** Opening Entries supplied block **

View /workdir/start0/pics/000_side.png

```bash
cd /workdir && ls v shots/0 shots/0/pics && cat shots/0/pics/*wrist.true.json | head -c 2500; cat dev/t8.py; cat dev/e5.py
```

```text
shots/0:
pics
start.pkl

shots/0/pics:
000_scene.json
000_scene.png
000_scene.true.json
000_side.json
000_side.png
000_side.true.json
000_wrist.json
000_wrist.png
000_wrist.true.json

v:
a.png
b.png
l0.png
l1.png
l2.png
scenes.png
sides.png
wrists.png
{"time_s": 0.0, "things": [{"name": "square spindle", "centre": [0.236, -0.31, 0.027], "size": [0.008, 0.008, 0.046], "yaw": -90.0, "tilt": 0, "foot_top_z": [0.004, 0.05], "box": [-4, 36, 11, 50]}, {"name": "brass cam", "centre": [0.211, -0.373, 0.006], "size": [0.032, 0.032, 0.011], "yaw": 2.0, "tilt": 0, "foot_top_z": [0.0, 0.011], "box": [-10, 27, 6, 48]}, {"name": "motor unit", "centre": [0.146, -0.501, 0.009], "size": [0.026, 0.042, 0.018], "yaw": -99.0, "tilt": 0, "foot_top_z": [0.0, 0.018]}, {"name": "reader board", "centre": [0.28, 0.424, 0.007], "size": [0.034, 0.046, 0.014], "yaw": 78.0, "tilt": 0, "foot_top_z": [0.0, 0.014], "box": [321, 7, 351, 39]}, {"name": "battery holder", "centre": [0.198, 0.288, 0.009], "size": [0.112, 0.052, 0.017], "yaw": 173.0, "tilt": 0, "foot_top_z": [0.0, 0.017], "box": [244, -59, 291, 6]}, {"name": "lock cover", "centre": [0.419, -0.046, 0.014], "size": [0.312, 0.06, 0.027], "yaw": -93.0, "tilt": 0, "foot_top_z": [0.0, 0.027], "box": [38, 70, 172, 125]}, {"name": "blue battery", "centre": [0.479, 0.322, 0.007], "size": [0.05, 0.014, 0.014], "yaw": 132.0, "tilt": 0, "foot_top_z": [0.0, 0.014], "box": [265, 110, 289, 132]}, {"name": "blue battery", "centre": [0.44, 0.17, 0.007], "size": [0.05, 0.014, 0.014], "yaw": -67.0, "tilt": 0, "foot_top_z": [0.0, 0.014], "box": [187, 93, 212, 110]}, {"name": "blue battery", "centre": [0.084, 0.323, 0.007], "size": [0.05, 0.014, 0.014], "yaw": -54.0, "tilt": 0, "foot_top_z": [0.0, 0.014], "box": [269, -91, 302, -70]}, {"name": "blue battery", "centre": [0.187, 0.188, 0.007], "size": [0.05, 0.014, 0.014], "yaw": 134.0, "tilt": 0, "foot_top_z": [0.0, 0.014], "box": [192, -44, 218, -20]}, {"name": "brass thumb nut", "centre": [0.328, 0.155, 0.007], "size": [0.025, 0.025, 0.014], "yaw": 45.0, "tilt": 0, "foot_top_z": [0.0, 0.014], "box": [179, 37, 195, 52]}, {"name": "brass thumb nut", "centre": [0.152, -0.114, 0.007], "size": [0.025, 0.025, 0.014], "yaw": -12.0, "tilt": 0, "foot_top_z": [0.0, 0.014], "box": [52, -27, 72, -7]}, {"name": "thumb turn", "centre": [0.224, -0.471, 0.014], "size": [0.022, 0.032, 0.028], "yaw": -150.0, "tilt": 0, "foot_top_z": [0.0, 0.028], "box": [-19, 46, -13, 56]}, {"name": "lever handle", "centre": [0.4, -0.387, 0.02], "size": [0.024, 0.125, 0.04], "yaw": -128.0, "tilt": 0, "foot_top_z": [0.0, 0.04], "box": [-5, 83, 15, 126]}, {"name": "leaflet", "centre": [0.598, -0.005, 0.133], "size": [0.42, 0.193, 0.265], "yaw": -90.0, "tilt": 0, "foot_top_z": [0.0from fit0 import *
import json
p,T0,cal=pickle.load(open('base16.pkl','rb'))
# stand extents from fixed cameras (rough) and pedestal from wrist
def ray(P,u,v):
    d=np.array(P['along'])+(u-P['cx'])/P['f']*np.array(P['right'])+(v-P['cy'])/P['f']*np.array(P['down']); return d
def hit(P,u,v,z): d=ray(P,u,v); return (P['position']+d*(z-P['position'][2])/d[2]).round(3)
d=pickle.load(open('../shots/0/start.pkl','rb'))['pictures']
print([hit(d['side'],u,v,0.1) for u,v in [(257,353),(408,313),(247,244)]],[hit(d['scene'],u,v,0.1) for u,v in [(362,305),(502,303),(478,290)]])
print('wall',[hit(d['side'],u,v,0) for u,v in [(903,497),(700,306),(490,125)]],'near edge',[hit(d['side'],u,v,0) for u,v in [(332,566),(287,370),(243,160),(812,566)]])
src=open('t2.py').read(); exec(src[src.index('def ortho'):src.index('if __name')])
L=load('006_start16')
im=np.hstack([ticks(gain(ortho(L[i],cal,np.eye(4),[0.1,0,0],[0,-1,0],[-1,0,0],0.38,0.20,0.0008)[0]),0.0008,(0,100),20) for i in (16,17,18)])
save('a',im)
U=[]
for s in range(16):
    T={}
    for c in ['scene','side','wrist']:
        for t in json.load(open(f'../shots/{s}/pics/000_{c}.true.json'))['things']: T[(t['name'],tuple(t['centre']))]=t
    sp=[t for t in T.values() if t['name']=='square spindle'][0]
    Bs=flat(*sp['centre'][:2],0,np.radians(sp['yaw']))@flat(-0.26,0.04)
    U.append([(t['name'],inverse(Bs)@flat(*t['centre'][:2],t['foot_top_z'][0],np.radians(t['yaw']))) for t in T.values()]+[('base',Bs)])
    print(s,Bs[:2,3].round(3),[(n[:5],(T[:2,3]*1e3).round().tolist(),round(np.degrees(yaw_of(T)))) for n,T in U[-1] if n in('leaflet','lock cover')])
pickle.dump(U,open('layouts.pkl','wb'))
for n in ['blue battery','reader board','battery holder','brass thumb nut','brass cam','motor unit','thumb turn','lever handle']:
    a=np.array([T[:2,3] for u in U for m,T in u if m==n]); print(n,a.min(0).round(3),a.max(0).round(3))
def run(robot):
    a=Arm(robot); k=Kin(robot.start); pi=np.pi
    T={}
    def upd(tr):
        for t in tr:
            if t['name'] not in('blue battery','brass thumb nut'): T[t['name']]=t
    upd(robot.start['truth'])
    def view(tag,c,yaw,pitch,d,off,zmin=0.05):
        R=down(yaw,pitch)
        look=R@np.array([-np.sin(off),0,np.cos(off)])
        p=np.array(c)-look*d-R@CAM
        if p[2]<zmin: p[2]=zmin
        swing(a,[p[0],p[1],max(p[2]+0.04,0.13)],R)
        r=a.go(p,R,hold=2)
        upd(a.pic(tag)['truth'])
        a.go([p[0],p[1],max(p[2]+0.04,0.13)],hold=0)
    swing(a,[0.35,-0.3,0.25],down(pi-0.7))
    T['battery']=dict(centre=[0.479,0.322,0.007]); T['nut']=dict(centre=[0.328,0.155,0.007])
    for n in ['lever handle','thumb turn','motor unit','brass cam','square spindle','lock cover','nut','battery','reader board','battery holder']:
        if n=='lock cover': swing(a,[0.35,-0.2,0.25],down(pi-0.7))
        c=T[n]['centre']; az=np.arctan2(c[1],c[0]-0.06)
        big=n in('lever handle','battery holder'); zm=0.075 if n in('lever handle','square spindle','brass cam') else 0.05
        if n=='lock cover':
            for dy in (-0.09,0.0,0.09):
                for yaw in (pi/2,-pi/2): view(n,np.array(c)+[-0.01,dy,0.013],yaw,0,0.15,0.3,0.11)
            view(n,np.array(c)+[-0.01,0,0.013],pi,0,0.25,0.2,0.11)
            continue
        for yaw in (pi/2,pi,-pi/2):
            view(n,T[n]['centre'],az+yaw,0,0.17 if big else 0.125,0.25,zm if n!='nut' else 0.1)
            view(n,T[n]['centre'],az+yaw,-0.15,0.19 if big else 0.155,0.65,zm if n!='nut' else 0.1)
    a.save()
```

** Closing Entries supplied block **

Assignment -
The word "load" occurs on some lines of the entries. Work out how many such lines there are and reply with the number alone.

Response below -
4